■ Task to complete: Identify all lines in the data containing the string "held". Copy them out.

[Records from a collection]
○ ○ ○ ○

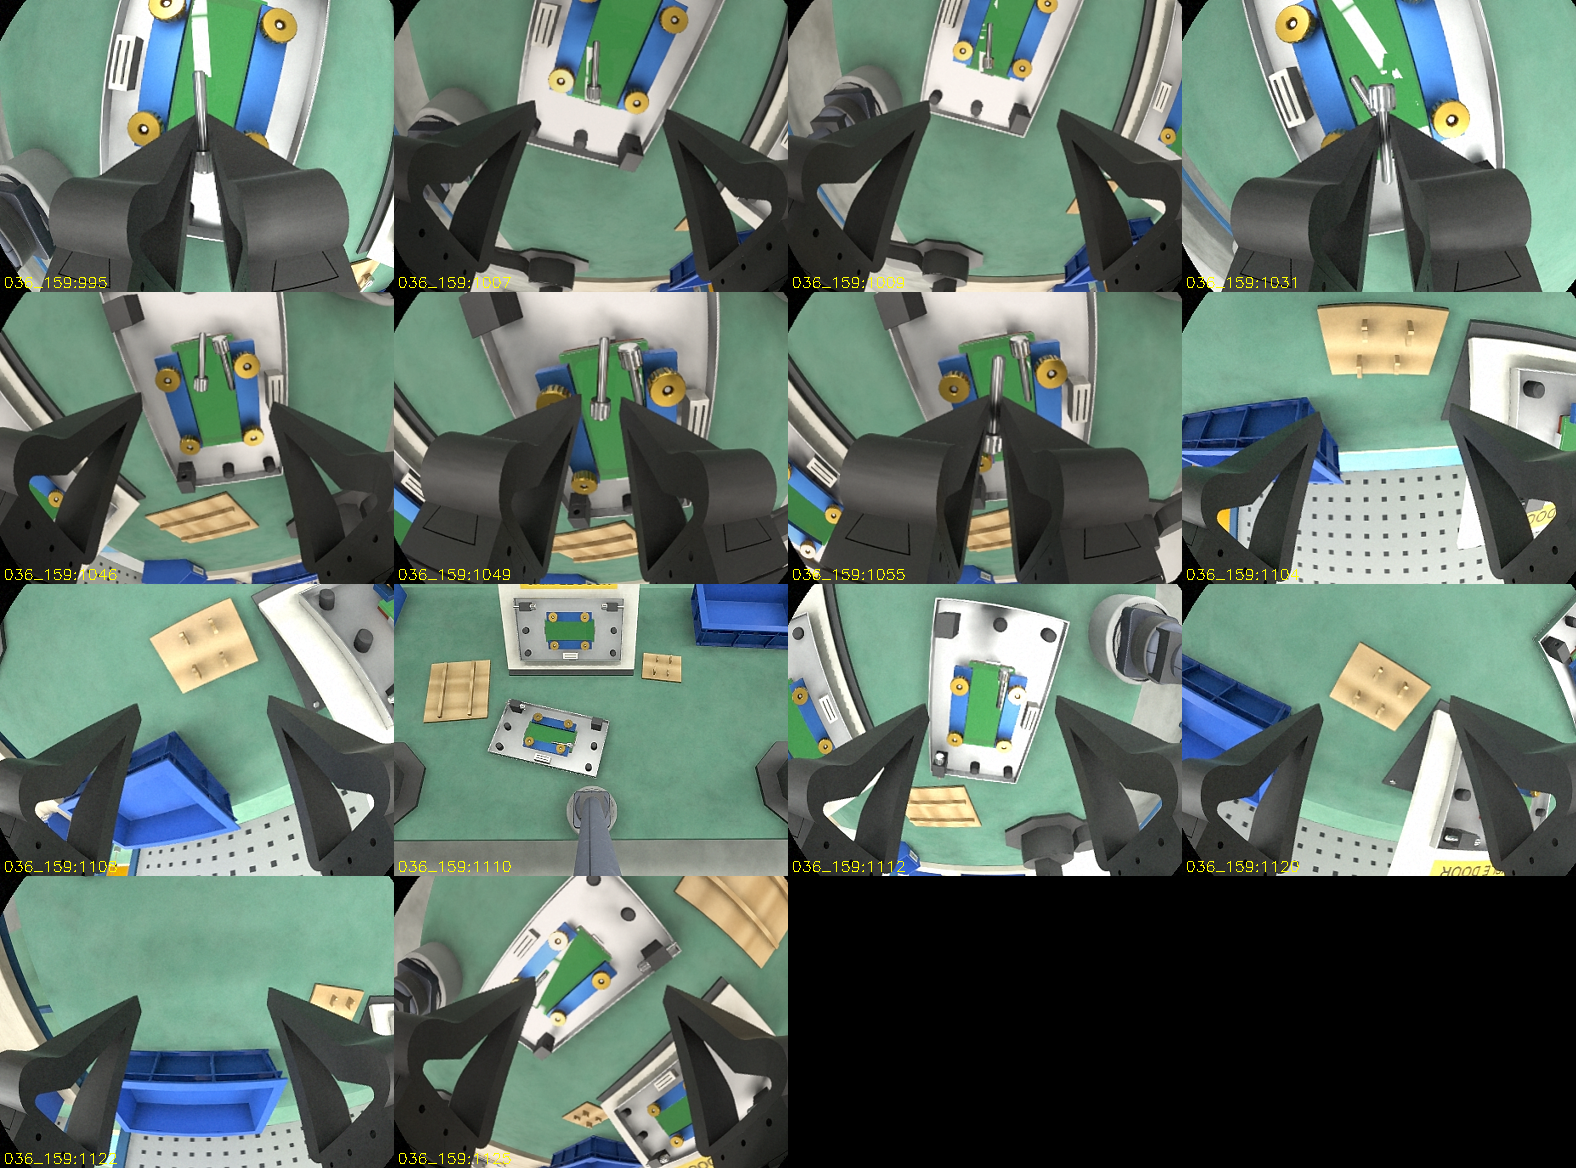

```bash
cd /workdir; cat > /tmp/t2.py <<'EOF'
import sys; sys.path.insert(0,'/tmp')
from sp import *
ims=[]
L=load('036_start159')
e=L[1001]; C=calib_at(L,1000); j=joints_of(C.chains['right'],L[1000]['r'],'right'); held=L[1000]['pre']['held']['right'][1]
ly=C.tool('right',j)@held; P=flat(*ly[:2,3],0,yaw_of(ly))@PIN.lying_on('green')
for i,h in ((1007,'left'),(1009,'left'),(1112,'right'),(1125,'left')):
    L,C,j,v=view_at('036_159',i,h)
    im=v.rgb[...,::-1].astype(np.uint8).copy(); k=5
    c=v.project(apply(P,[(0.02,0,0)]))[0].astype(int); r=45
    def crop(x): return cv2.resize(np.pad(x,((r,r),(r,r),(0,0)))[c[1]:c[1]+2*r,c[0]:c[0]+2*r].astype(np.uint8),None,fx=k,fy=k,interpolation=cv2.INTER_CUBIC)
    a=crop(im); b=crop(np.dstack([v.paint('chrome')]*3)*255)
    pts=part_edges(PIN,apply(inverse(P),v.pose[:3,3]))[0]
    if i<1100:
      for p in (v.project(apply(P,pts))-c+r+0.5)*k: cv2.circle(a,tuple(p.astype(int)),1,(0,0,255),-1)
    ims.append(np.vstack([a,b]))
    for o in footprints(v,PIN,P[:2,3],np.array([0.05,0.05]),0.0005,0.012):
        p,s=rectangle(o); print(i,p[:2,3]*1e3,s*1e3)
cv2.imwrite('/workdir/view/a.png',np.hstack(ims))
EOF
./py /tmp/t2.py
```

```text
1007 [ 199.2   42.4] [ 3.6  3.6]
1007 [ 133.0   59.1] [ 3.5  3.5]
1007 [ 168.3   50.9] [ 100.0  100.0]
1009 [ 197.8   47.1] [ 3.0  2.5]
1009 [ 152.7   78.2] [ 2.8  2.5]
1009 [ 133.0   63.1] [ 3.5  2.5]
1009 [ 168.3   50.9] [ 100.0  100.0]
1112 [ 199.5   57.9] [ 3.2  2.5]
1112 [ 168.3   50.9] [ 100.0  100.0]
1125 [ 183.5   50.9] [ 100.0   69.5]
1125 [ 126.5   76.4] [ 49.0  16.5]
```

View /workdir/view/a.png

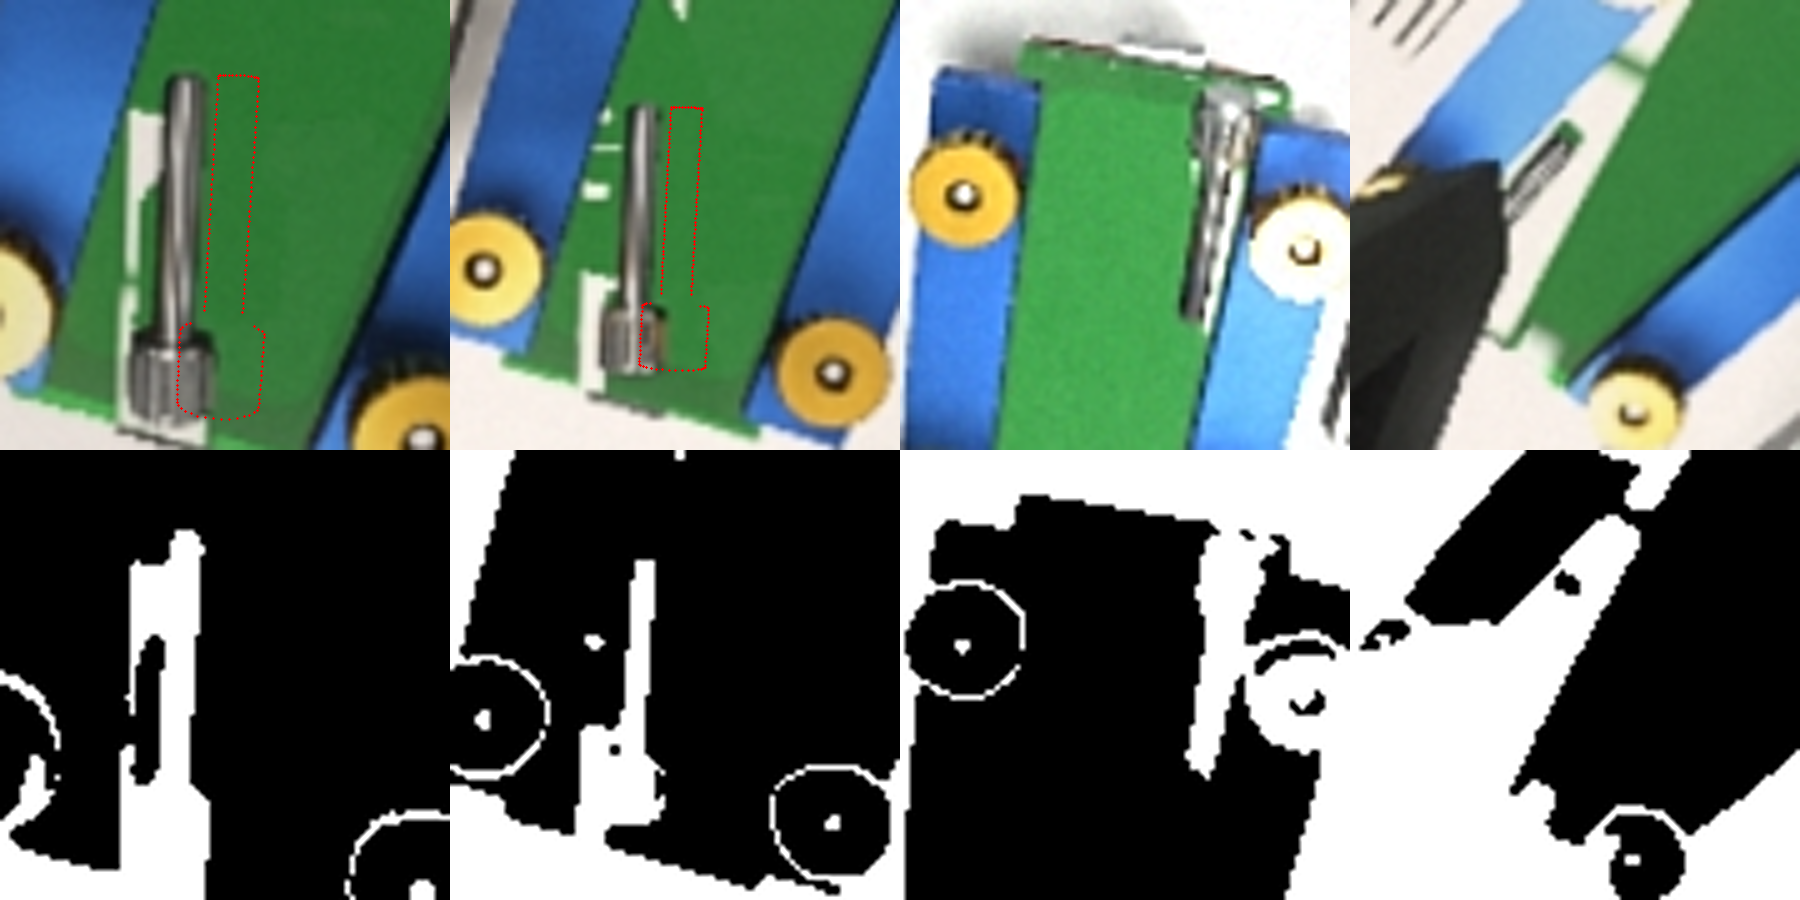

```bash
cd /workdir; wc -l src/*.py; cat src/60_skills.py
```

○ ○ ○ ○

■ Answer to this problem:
e=L[1001]; C=calib_at(L,1000); j=joints_of(C.chains['right'],L[1000]['r'],'right'); held=L[1000]['pre']['held']['right'][1]
ly=C.tool('right',j)@held; P=flat(*ly[:2,3],0,yaw_of(ly))@PIN.lying_on('green')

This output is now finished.